Imagen: Personal.
El tobillo, también conocido como “la garganta del pie” es una articulación compleja que conecta la pierna con el pie. Pertenece a las trocleartrosis.
Se encuentra reforzada por un aparato capsuloligamentario conformado principalmente por el complejo medial y lateral así como la sindesmosis.
El ligamento deltoideo, con sus dos fascículos, proporciona estabilidad medial, y es el más resistente, mientras que el peroneo colateral ofrece estabilidad lateral.
La luxofractura de tobillo es uno de los accidentes más frecuentes en deportistas, combina la perdida del contacto temporal de dos más articulaciones con la lesión de partes blandas y estructuras óseas.
Existen 4 mecanismos de producción descritos según Lauge –Hansen:
• Supinación-aducción.
• Supinación-rotación externa (el mecanismo más frecuente)
• Pronación-abducción.
• Pronación-rotación externa.
Estos mecanismos se generan según la forma de colocar el pie o tobillo al momento del traumatismo, es decir, si el pie se encuentra invertido o en eversión conjugado con rotaciones externas o internas.
Otra clasificación utilizada es la Danis- Weber, (tipo A, B y C) donde se toma en cuenta el nivel de la lesión en relación a la sindesmosis (por debajo, al mismo nivel y por encima).
Toda luxación representa una emergencia, por lo tanto debe ser corregida inmediatamente ya que durante este fenómeno de disociación de las superficies articulares, los elementos neurovasculares quedan sujetos a tracción, compresión, etc. alterando su función, y esto pudiera permitir el desarrollo de complicaciones (neuropraxias, síndrome compartimental, osteonecrosis)
Una vez que ocurre la lesión debe ser reducida e inmovilizada considerando que la principal complicación de las fracturas que comprometen el astrágalo (hueso del pie que articula con la tibia)) es la osteonecrosis del mismo con el desarrollo de artrosis postraumática.
El tratamiento va a depender si existe compromiso de las sindesmosis, si la fractura se encuentra desplazada, si es expuesta, etc.
Habitualmente ameritan tratamiento quirúrgico con la reducción, mas fijación interna con material de osteosíntesis (placas, tornillos etc.) Sin embargo, cuando el perfil del paciente y la personalidad de la fractura lo permiten, pueden ser tratadas de manera conservadora, claro está, la reducción debe ser totalmente anatómica, recordando que de ella dependerá el pronóstico de marcha y función de este importante segmento.
Imagen: Personal.
La imagen que publico corresponde a un paciente masculino de 73 años, con antecedente de Diabetes Mellitus tipo II, Hipertensión Arterial, e insuficiencia vascular periférica, con una luxofractura de tobillo derecho de 12 horas de evolución, posterior a la reducción en sala de emergencia, lo inmovilicé con una férula suropédica (tipo bota) para controlar el edema y favorecer la perfusión sanguínea.
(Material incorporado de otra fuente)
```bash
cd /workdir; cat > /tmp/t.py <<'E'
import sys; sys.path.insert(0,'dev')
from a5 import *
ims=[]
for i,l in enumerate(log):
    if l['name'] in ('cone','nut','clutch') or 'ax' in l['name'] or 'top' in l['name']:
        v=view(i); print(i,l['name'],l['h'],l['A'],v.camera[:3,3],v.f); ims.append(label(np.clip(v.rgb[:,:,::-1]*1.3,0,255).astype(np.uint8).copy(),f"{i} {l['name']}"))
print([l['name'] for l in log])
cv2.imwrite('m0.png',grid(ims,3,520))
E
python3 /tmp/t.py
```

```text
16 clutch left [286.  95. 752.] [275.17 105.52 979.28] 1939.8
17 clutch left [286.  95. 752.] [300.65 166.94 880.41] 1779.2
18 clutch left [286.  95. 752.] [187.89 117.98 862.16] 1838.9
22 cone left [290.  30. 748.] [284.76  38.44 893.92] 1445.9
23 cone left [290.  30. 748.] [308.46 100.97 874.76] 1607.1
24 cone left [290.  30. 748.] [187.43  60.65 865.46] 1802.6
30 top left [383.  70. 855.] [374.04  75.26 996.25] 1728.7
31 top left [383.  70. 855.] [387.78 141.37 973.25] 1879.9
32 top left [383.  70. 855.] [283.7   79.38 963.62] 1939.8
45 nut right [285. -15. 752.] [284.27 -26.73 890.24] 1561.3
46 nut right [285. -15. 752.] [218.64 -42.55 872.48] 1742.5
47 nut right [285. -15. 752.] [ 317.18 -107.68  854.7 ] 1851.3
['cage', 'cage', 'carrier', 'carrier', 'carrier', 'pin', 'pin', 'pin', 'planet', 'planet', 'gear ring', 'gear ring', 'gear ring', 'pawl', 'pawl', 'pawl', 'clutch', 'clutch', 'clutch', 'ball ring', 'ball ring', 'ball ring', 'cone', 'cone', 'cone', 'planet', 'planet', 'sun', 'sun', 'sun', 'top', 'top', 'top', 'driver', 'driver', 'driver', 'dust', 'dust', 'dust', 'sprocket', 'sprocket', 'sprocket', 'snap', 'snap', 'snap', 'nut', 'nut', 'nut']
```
Después de realizar el control radiológico post-reducción, consideré un tiempo de espera de 72 horas para valorar su evolución, y basándome en las comorbilidades y el riesgo quirúrgico, decidí tratarlo de manera conservadora a través de un yeso cerrado durante 8 semanas evidenciándose resultados satisfactorios. Actualmente el paciente conserva la marcha sin secuelas.
Referencias bibliográficas:
-Fracturas y luxaciones, Koval y Zuckerman, Ed. Marban.
-Fracturas en el adulto, Rockwood and Green´s.